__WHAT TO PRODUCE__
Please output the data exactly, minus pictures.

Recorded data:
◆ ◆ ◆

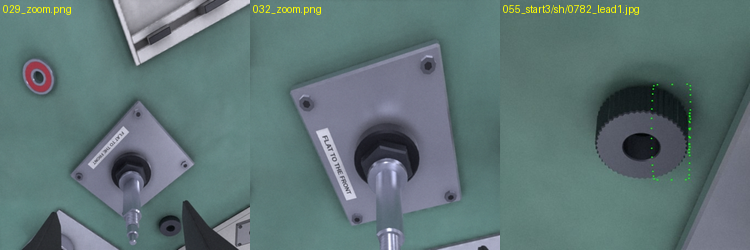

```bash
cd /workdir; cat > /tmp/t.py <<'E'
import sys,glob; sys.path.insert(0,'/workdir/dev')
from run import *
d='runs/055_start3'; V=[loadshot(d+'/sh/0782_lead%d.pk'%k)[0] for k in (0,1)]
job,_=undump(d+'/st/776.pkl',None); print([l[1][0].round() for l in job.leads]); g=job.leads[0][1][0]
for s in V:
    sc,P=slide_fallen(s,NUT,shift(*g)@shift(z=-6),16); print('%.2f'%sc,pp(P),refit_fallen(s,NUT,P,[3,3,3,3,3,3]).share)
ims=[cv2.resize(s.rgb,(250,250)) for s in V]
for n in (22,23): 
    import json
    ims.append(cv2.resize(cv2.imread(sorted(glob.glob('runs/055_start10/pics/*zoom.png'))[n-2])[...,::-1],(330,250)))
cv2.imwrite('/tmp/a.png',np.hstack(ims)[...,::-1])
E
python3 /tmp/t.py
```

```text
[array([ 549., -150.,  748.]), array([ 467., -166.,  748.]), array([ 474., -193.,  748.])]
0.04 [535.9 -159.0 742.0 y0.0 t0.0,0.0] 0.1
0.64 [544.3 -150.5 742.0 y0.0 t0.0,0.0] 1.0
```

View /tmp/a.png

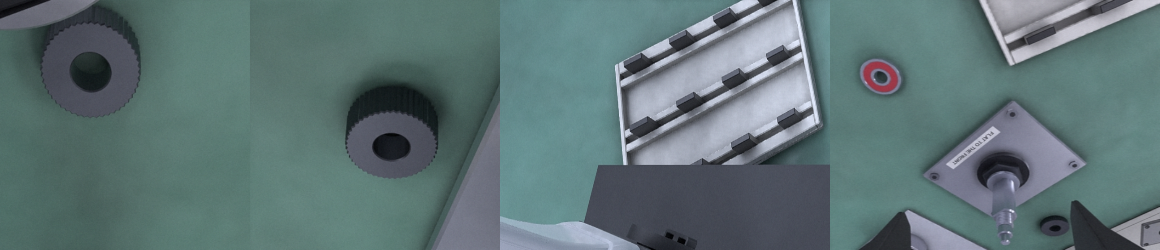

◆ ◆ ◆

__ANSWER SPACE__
```bash
cd /workdir; cat > /tmp/t.py <<'E'
import sys,glob; sys.path.insert(0,'/workdir/dev')
from run import *
d='runs/055_start3'; V=[loadshot(d+'/sh/0782_lead%d.pk'%k)[0] for k in (0,1)]
job,_=undump(d+'/st/776.pkl',None); print([l[1][0].round() for l in job.leads]); g=job.leads[0][1][0]
for s in V:
    sc,P=slide_fallen(s,NUT,shift(*g)@shift(z=-6),16); print('%.2f'%sc,pp(P),refit_fallen(s,NUT,P,[3,3,3,3,3,3]).share)
ims=[cv2.resize(s.rgb,(250,250)) for s in V]
for n in (22,23): 
    import json
    ims.append(cv2.resize(cv2.imread(sorted(glob.glob('runs/055_start10/pics/*zoom.png'))[n-2])[...,::-1],(330,250)))
cv2.imwrite('/tmp/a.png',np.hstack(ims)[...,::-1])
E
python3 /tmp/t.py
```

```text
[array([ 549., -150.,  748.]), array([ 467., -166.,  748.]), array([ 474., -193.,  748.])]
0.04 [535.9 -159.0 742.0 y0.0 t0.0,0.0] 0.1
0.64 [544.3 -150.5 742.0 y0.0 t0.0,0.0] 1.0
```

View /tmp/a.png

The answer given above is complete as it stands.